On data models, we introduce RDF.co, a data model that defines a pair of a
binding and a graph in the value of each expression. Compared to the SPARQL
algebra, RDF.co is fully composable. We provide a formal definition of the syntax
and semantics of the data model, characterise its expressivity in comparison
to SPARQL, and present a number of its unique algebraic properties. Algebraic
properties of RDF.co represent a unique study on relations between triple patterns.
These properties, when interpreted as rewriting rules, provide theoretical
foundation needed to apply cost-based query optimisation. We present rules for
triple patterns elimination, insertion, and pushing down.
On physical arrangement of the underlying distributed data, this dissertation focuses
on graph partitioning. We define an RDF graph partitioning approach using
pattern matching. This use of pattern matching allows mapping query answering
over partitioned graphs to the well-studied problem of view-based query answering.

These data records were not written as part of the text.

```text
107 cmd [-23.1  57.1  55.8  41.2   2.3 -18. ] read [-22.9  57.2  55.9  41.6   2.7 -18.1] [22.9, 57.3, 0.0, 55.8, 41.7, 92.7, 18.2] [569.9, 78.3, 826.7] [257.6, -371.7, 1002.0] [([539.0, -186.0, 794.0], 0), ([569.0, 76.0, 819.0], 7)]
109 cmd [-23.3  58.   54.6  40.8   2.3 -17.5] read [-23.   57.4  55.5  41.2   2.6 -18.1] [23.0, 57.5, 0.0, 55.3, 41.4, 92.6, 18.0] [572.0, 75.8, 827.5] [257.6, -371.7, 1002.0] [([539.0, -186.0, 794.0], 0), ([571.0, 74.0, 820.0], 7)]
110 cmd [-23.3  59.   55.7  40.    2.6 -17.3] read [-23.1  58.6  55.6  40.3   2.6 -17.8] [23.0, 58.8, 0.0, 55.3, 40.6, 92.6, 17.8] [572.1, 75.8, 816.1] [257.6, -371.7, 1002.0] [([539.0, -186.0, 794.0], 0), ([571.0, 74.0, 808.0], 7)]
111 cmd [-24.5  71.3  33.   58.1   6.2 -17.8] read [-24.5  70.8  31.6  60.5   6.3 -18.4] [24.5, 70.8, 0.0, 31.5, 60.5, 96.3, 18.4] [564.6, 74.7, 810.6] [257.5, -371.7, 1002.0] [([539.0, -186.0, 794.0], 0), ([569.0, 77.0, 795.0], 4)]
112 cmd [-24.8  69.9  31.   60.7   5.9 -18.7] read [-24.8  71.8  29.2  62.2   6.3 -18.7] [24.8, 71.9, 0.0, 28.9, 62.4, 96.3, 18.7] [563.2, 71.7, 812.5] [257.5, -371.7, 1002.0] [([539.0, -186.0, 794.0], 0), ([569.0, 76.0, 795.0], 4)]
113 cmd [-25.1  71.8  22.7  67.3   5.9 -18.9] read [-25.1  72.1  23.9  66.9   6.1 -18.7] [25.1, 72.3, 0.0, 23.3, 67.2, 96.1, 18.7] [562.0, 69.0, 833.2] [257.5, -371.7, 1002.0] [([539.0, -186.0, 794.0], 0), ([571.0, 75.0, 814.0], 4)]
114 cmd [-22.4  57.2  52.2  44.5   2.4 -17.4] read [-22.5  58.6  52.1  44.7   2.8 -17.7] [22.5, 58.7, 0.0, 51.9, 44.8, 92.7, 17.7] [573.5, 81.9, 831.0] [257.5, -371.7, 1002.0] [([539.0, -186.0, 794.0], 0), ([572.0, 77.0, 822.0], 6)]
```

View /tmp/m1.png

Our experiments show that using pattern matching to guide graph partitioning
allows leveraging knowledge that might be available about the data or the task at
hand to enhance query answering time.
On data query languages, this dissertation describes SYRql, a dataflow language
for large scale processing of RDF data. We describe an implementation of SYRql
on top of the MapReduce platform. SYRql implementation utilises the underlying
data model and the partitioning of the data. Our experiments show that SYRql
performance for query answering is comparable to that of other well-established
big data languages such as IBM Jaql and the Apache Pig Latin.